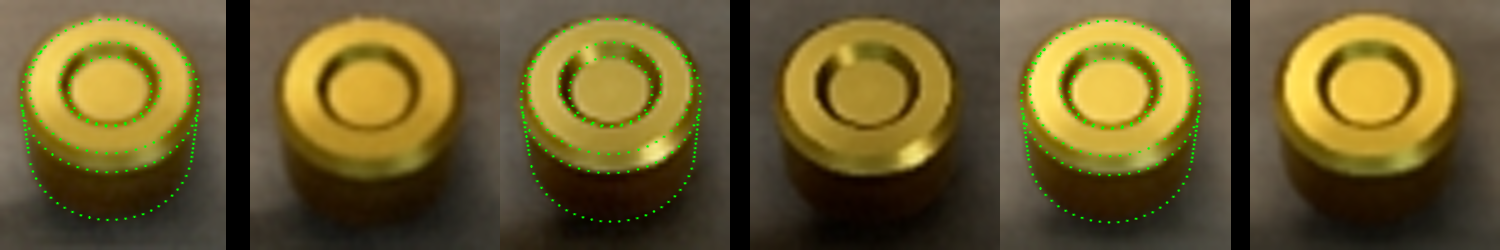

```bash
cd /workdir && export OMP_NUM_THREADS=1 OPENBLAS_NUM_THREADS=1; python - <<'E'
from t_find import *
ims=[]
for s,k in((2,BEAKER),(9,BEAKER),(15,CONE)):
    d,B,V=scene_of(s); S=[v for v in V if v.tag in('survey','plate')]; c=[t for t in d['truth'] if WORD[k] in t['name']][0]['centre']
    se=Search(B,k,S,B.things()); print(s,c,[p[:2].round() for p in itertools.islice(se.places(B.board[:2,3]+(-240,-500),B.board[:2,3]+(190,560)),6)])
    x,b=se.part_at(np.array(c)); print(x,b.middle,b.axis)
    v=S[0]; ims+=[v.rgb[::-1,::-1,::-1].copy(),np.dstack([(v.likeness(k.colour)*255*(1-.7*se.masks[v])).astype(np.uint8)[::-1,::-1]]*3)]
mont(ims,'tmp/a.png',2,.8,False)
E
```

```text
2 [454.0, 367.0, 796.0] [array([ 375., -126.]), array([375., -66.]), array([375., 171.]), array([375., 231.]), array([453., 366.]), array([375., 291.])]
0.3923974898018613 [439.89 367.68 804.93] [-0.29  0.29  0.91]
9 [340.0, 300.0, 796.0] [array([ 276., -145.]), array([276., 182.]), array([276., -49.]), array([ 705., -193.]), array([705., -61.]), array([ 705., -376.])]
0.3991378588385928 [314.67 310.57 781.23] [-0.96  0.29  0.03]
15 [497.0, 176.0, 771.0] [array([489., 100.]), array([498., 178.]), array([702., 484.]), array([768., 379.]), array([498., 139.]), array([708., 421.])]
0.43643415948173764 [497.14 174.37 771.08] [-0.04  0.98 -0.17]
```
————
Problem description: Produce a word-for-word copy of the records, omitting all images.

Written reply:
```bash
cd /workdir && export OMP_NUM_THREADS=1 OPENBLAS_NUM_THREADS=1; python - <<'E'
from t_find import *
ims=[]
for s,k in((2,BEAKER),(9,BEAKER),(15,CONE)):
    d,B,V=scene_of(s); S=[v for v in V if v.tag in('survey','plate')]; c=[t for t in d['truth'] if WORD[k] in t['name']][0]['centre']
    se=Search(B,k,S,B.things()); print(s,c,[p[:2].round() for p in itertools.islice(se.places(B.board[:2,3]+(-240,-500),B.board[:2,3]+(190,560)),6)])
    x,b=se.part_at(np.array(c)); print(x,b.middle,b.axis)
    v=S[0]; ims+=[v.rgb[::-1,::-1,::-1].copy(),np.dstack([(v.likeness(k.colour)*255*(1-.7*se.masks[v])).astype(np.uint8)[::-1,::-1]]*3)]
mont(ims,'tmp/a.png',2,.8,False)
E
```

```text
2 [454.0, 367.0, 796.0] [array([ 375., -126.]), array([375., -66.]), array([375., 171.]), array([375., 231.]), array([453., 366.]), array([375., 291.])]
0.3923974898018613 [439.89 367.68 804.93] [-0.29  0.29  0.91]
9 [340.0, 300.0, 796.0] [array([ 276., -145.]), array([276., 182.]), array([276., -49.]), array([ 705., -193.]), array([705., -61.]), array([ 705., -376.])]
0.3991378588385928 [314.67 310.57 781.23] [-0.96  0.29  0.03]
15 [497.0, 176.0, 771.0] [array([489., 100.]), array([498., 178.]), array([702., 484.]), array([768., 379.]), array([498., 139.]), array([708., 421.])]
0.43643415948173764 [497.14 174.37 771.08] [-0.04  0.98 -0.17]
```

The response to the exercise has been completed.